The partners who helped Switzerland to make this concept a reality
are all the parties involved in the WSIS process: governments, international
organizations, NGOs, civil society, the private sector, the media
and various bodies representing the countries of the whole world.
Tasked with coordinating this large-scale operation, Ambassador
Daniel Stauffacher, the Swiss Federal Council’s delegate to
WSIS, underlined its characteristics during the meeting devoted
to the "reports on the multi-partner events": "More
than 280 events have been organized in connection with the Summit.
It is important to note the high quality and great diversity of
these events. From the groups to the workshops, from the forums
to the exhibitions, from the symposia to the conferences, from the
online events to the cultural events: this entire program makes
this Summit a really special summit for each of us. In addition,
these events cover a broad range of topics: ICT for development,
the media, connectivity, human rights, knowledge and education,
cultural diversity, gender issues, science, local government, handicaps,
but also investment and infrastructure, youth and young entrepreneurs,
indigenous populations, the voluntary sector, technology and open
sources, and small and medium-sized enterprises. This diversity
of the topics further strengthened the Geneva phase of the Summit."
List
of WSIS events ICT4D platform
Simultaneously an exhibition and a forum, this event, which attracted
more than 30,000 visitors during WSIS, was held in Hall 4 of Palexpo
in December 2003. The organizers – the Swiss Agency for
Development and Cooperation (SDC), in association with the Global
Knowledge Partnership (GKP) – achieved their goal, which
was to make this multi-partner event a shop window for new technologies
in the service of development, as the perfect compliment to the
policy summit taking place in an adjacent hall. Twenty heads of
State visited the platform, which brought together 245 exhibitors
from 80 countries and offered some fifty discussion panels and
70 conferences. The follow-up to this Summit Event will give rise
to activities as part of the process which will lead to Tunis
2005.
Link
to the site of ICT4D platform
The Helloworld Project
An installation combining powerful laser beams and communication
technologies allowed Swiss artist Johannes Gees to create global
dialogue which was both interactive and visual. During WSIS, messages
coming in from the whole world were projected onto the north façade
of the Crystal Palace in New York and, simultaneously thanks to
the internet, onto a mountain in Rio de Janeiro, a large building
in Mumbai, and the liquid curtain of the Water Fountain in Geneva.
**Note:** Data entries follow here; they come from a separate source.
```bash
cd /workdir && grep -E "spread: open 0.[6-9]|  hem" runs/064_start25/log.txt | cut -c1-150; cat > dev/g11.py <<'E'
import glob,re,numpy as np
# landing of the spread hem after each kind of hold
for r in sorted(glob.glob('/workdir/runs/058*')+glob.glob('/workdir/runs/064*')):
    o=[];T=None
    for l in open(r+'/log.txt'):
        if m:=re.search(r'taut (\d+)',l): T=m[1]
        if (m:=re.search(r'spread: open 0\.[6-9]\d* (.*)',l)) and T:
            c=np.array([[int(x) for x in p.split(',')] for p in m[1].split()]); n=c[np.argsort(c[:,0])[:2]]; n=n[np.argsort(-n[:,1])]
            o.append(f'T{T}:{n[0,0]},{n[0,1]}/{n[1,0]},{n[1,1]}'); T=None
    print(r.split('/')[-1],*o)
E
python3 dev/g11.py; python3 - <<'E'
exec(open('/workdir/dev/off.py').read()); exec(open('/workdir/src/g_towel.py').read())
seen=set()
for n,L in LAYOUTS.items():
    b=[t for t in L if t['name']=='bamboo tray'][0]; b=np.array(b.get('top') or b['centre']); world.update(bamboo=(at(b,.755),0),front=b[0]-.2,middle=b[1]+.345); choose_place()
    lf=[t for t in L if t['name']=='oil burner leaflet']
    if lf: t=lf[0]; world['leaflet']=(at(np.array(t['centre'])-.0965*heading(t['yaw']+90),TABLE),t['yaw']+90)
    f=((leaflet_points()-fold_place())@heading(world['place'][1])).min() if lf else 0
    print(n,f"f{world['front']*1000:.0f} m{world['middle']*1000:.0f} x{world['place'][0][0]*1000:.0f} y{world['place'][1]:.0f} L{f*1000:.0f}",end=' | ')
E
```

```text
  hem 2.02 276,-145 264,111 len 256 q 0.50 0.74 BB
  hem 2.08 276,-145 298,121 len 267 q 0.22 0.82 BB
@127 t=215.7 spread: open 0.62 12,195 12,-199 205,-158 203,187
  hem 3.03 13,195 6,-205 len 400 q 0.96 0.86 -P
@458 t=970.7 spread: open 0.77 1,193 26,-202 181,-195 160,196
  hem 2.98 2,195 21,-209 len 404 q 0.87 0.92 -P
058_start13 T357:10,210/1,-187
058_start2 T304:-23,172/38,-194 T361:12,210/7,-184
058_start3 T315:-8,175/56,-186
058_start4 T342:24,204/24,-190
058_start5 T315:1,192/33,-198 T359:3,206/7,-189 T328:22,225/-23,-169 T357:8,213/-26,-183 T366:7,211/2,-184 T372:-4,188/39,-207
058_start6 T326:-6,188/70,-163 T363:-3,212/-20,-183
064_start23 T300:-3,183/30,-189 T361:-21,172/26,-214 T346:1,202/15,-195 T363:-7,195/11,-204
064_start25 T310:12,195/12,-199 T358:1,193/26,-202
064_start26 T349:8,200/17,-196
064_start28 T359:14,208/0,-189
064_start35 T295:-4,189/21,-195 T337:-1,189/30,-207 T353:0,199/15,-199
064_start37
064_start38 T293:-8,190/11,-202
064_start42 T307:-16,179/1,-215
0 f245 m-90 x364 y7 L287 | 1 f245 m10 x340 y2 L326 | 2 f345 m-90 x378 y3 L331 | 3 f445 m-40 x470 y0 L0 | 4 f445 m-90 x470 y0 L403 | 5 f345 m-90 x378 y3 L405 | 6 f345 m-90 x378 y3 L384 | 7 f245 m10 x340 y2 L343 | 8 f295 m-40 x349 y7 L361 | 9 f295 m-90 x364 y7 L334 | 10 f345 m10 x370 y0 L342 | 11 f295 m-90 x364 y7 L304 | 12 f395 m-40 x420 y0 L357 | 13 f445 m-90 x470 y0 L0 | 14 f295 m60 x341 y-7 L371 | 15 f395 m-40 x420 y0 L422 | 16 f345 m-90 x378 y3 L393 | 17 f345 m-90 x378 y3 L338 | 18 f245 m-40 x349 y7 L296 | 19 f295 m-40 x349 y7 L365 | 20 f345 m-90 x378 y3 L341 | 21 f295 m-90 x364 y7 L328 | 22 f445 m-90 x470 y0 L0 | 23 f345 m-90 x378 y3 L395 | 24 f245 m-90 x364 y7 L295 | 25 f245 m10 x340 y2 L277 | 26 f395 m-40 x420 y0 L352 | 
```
The Helloworld Project was developed with the support of the Swiss
Federal Office of Culture to highlight the decisive role of ICT
in achieving the Millennium Goals defined by the United Nations.
Link
to the site of Helloworld
The media at the Summit
In the run-up to WSIS, those in charge of the radio and TV networks
of the whole world for the first time adopted a common platform
which was presented to the UN Secretary-General on the occasion
of the opening ceremony of the World
Electronic Media Forum at Palexpo. From 9 to 12 December 2003
WEMF, chaired by Jean Stock and organized in association with
Shashi Tharoor, Assistant Secretary-General for information and
communication at the United Nations, his colleagues in New York
and Geneva, and the Swiss authorities, brought together more than
600 professionals from 112 countries and 374 organizations.
After noting in his speech that "in many emerging countries,
the new media of the information society means radio" and
also that there are currently more than 400 journalists in prison
throughout the world, Jean Stock particularly emphasized freedom
of expression, which must be defended everywhere, as well as vocational
training for journalists and the independence of the media, which
must be guaranteed. "Radio and television promote cultural
identity and diversity. They are consequently the place for democratic
debate. They constitute spaces which must be opened up to all.
But to fulfill this mission, broadcasting needs editorial independence,
which is the guarantor of its credibility."